The options discussed above for offsetting the cost when a bill or amendment would increase direct spending represent some of the more common strategies, but other options may be available. In addition, authorizing committees sometimes work directly with the Committee on Appropriations to identify ways to reallocate existing funding or to develop priorities for new funding. As one type of such coordination, the committees could identify existing discretionary funding that could be rescinded in an authorizing bill in order to cover the cost of some new desired spending. In the Congressional budget process, the budgetary impact of such a rescission is credited to the committee that takes the action—in this example, the authorizing committee—even though the affected spending was originally categorized as discretionary.

The House Committee on the Budget is the official scorekeeper for the House of Representatives and the entity responsible for enforcement of the Congressional budget resolution within the House.

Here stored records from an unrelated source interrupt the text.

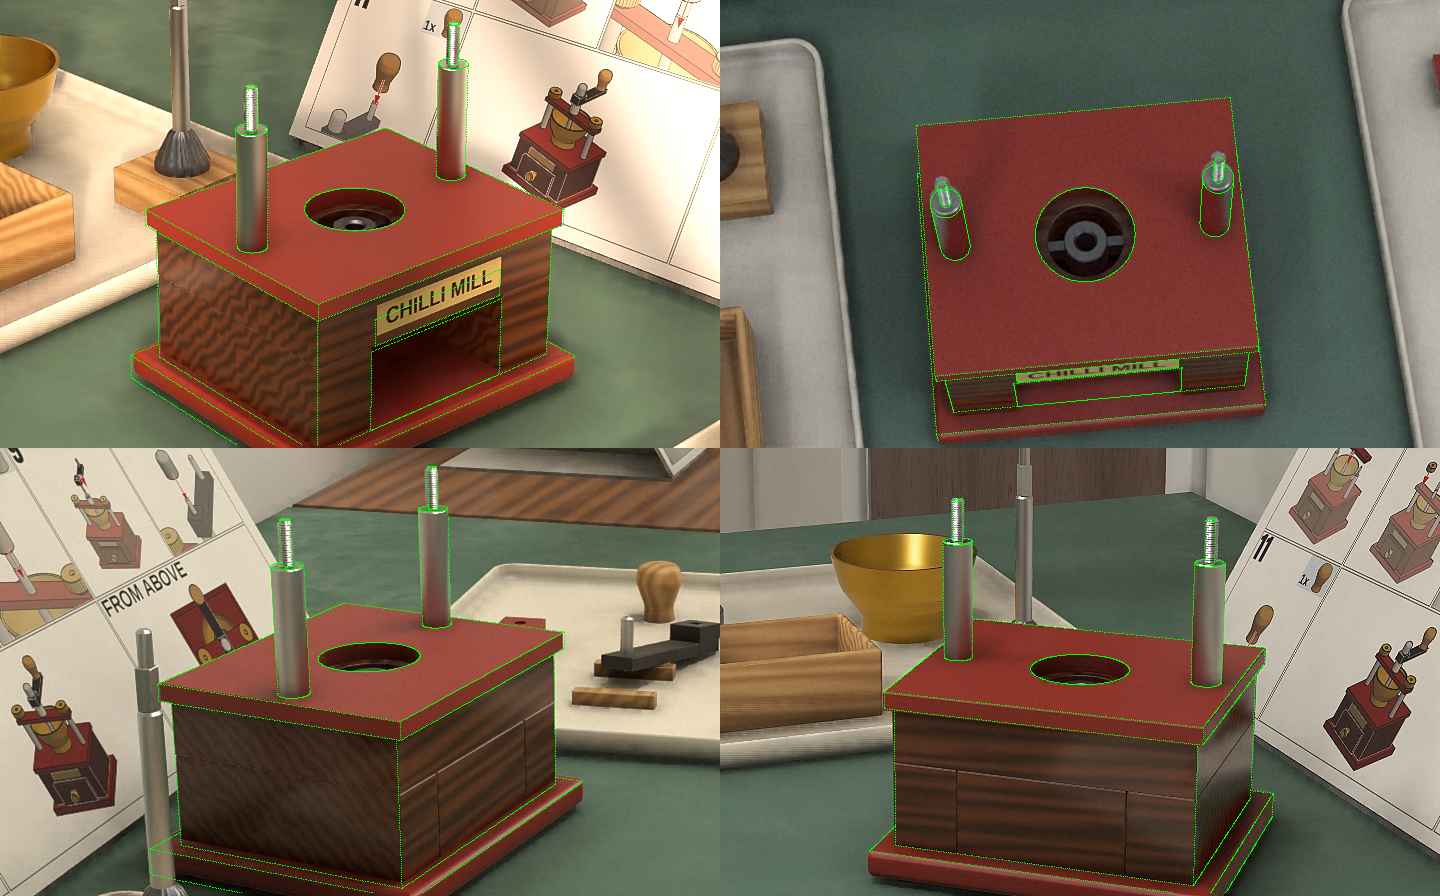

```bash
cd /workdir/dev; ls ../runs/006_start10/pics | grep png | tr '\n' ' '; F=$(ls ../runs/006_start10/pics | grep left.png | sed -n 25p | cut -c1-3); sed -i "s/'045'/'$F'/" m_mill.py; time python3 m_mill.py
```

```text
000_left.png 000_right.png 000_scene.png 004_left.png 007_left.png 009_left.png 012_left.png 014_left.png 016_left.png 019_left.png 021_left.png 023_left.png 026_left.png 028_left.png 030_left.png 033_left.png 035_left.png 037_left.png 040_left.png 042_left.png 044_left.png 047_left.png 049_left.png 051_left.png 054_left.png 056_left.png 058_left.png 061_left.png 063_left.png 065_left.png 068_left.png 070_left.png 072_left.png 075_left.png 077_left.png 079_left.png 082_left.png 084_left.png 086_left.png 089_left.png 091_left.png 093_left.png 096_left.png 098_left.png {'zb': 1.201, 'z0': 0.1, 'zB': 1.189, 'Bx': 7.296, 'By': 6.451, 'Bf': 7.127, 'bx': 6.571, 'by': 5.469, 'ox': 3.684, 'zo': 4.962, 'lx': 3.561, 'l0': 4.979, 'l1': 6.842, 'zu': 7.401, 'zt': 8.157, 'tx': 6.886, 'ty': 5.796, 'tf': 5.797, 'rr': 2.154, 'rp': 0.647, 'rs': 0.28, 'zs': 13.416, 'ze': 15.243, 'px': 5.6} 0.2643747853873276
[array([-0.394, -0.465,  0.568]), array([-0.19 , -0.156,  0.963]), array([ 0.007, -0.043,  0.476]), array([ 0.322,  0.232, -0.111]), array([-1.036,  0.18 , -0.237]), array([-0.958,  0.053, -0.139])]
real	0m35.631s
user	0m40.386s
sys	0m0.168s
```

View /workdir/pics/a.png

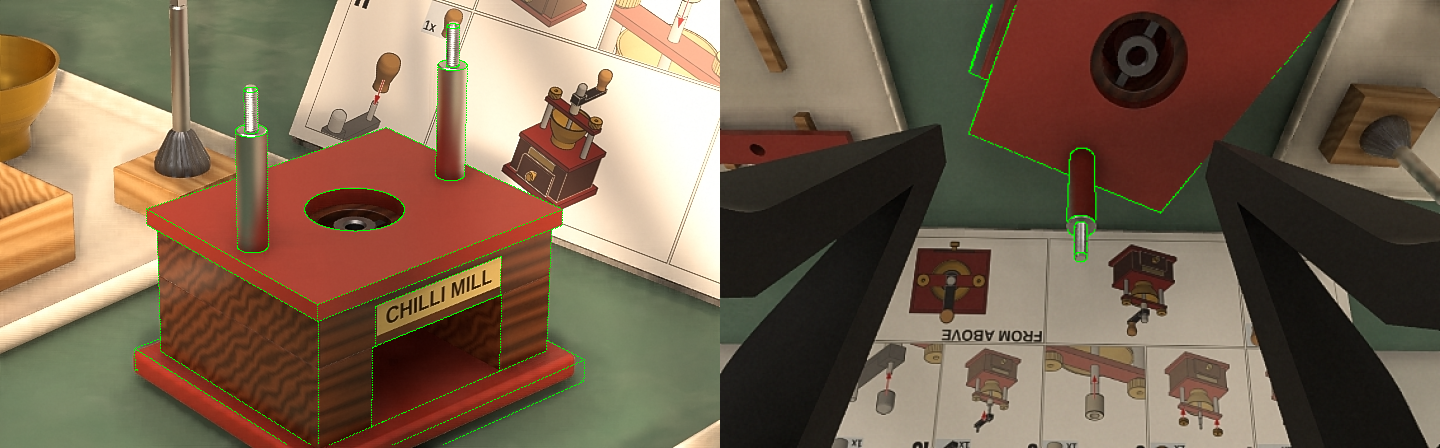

Questions about spending jurisdiction, budget enforcement procedures, or options for dealing with legislation that would increase direct spending should be addressed to that committee.


1

Budget authority is the authority provided by law to incur financial obligations that will result in immediate or future outlays of federal government funds. Budget authority may be provided in an appropriation act (for discretionary spending) or an authorization act (for direct spending).


2

An entitlement is a legal obligation of the federal government to make payments to a person, group of people, business, unit of government, or similar entity that meets the eligibility criteria set in law and for which the budget authority is not provided in advance in an appropriation act. Spending for entitlement programs is controlled through those programs’ eligibility criteria and benefit or payment rules.


3

Under the Statutory Pay-As-You-Go Act of 2010 (title I of Public Law 111-139), estimated changes in the deficit from direct spending and revenues are recorded on 5-year and 10-year "scorecards" by the Office of Management and Budget. If either scorecard reflects a net cost in the budget year at the end of a Congressional session, that agency is required to order a sequestration of certain direct spending.


4

H. Rept. 111-89, Conference Report to Accompany S. Con. Res. 13, Concurrent Resolution on the Budget for Fiscal Year 2010, p. 146 (Allocations of Spending Authority to House Committees Other Than Appropriations).